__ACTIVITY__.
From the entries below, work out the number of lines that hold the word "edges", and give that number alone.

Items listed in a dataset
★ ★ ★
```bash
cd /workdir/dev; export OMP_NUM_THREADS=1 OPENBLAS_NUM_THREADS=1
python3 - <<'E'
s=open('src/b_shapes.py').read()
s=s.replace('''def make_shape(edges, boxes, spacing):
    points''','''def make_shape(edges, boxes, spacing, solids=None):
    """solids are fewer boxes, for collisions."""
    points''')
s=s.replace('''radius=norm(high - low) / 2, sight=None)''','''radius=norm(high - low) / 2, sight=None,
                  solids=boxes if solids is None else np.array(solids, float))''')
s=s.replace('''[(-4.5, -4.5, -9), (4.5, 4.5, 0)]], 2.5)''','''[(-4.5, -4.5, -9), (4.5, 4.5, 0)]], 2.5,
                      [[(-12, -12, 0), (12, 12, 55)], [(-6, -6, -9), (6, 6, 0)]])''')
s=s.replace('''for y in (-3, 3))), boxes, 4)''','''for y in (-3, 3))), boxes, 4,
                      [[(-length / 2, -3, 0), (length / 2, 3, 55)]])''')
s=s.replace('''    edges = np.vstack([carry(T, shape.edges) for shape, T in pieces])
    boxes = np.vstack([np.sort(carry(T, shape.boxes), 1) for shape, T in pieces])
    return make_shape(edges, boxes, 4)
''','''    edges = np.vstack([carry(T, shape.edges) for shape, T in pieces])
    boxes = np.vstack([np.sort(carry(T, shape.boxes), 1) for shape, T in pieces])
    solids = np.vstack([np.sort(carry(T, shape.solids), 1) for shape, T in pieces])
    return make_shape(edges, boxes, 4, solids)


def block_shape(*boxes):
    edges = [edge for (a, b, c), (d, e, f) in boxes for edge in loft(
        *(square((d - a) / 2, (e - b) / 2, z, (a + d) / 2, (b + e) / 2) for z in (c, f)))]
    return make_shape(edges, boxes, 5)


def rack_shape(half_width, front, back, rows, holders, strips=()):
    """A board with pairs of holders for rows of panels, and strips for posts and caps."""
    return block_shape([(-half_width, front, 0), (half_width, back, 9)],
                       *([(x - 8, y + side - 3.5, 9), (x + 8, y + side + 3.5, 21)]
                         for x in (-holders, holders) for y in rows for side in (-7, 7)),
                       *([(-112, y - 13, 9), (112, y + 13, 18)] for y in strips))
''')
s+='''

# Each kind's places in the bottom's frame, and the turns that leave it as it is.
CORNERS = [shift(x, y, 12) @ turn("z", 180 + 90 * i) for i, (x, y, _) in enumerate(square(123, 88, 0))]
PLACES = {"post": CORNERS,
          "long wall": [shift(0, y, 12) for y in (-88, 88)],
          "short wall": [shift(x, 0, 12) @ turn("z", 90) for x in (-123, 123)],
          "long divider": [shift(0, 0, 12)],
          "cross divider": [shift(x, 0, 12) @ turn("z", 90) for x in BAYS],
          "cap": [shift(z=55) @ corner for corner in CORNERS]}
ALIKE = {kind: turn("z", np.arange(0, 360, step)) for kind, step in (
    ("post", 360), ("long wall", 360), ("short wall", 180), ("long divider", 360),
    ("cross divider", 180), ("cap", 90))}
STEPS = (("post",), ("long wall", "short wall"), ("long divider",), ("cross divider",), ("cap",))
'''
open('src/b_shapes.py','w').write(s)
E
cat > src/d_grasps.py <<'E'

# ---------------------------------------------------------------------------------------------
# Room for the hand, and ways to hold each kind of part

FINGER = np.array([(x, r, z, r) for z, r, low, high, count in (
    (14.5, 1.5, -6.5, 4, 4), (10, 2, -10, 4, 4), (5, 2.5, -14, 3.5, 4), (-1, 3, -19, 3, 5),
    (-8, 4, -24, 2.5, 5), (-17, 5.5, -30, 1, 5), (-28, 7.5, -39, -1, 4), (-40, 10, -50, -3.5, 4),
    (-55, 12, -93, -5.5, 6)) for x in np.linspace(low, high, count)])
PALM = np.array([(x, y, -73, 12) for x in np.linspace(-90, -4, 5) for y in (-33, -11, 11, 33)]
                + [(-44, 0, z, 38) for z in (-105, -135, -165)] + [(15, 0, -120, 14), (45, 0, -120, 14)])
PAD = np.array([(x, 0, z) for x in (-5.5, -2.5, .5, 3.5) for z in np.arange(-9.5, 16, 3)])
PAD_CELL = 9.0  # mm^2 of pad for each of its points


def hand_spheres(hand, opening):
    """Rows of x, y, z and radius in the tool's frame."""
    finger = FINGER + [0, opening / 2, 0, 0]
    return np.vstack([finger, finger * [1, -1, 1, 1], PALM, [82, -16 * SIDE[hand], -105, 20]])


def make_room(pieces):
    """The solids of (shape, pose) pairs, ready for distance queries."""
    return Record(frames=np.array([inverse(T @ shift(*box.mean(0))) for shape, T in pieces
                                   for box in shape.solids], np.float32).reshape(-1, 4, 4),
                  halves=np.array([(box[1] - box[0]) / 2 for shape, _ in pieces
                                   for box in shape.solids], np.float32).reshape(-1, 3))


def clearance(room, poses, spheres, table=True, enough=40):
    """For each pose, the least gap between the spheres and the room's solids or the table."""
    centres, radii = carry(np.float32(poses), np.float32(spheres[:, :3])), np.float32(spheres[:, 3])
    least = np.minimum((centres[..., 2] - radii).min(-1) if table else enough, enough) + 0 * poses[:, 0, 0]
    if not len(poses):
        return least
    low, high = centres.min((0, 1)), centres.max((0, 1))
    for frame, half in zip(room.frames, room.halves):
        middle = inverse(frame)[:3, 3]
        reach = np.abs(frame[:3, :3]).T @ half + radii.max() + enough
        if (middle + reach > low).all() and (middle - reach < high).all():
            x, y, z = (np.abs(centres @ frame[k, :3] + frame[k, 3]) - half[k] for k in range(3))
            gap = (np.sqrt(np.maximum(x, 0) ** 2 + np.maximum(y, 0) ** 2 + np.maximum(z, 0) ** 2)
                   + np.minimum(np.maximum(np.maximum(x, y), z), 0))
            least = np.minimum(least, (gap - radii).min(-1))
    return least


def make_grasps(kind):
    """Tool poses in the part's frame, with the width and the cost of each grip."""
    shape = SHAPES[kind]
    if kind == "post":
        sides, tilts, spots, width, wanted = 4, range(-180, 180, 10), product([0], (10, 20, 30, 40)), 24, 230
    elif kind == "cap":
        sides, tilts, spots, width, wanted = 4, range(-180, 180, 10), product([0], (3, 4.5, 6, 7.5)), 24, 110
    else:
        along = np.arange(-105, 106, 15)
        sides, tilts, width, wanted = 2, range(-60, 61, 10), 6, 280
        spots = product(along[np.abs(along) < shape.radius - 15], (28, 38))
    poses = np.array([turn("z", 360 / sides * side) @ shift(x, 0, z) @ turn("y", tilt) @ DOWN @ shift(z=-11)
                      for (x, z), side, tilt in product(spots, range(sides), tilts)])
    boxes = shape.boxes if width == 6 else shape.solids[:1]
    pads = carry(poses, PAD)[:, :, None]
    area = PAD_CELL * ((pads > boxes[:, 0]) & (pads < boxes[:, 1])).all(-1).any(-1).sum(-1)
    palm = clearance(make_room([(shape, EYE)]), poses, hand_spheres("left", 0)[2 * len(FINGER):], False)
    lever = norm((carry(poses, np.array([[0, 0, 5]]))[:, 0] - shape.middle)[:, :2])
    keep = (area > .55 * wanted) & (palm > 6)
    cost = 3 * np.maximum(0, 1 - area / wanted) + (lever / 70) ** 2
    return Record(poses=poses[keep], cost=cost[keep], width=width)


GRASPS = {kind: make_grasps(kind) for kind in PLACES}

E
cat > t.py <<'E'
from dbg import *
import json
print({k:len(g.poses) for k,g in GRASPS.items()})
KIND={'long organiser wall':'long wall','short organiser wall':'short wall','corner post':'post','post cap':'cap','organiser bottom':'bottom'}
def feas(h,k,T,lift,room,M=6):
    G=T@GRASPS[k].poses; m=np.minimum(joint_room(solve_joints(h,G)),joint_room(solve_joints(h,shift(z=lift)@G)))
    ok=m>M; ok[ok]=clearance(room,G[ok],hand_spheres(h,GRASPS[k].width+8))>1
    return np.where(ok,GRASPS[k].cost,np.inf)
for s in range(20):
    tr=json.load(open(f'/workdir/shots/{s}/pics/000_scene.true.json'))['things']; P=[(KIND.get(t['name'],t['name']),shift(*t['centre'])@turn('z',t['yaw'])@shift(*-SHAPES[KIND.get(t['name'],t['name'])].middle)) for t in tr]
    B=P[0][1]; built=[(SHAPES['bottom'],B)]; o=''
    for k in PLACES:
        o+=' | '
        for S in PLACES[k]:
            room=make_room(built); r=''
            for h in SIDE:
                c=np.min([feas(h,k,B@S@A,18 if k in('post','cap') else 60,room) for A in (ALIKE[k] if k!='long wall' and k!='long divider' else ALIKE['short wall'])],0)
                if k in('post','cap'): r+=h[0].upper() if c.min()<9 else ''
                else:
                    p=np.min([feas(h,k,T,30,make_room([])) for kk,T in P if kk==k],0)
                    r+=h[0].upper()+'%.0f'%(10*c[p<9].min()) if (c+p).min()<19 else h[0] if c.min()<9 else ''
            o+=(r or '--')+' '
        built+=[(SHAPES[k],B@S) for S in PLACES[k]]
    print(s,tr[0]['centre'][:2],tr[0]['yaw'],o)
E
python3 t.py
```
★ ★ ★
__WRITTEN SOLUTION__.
8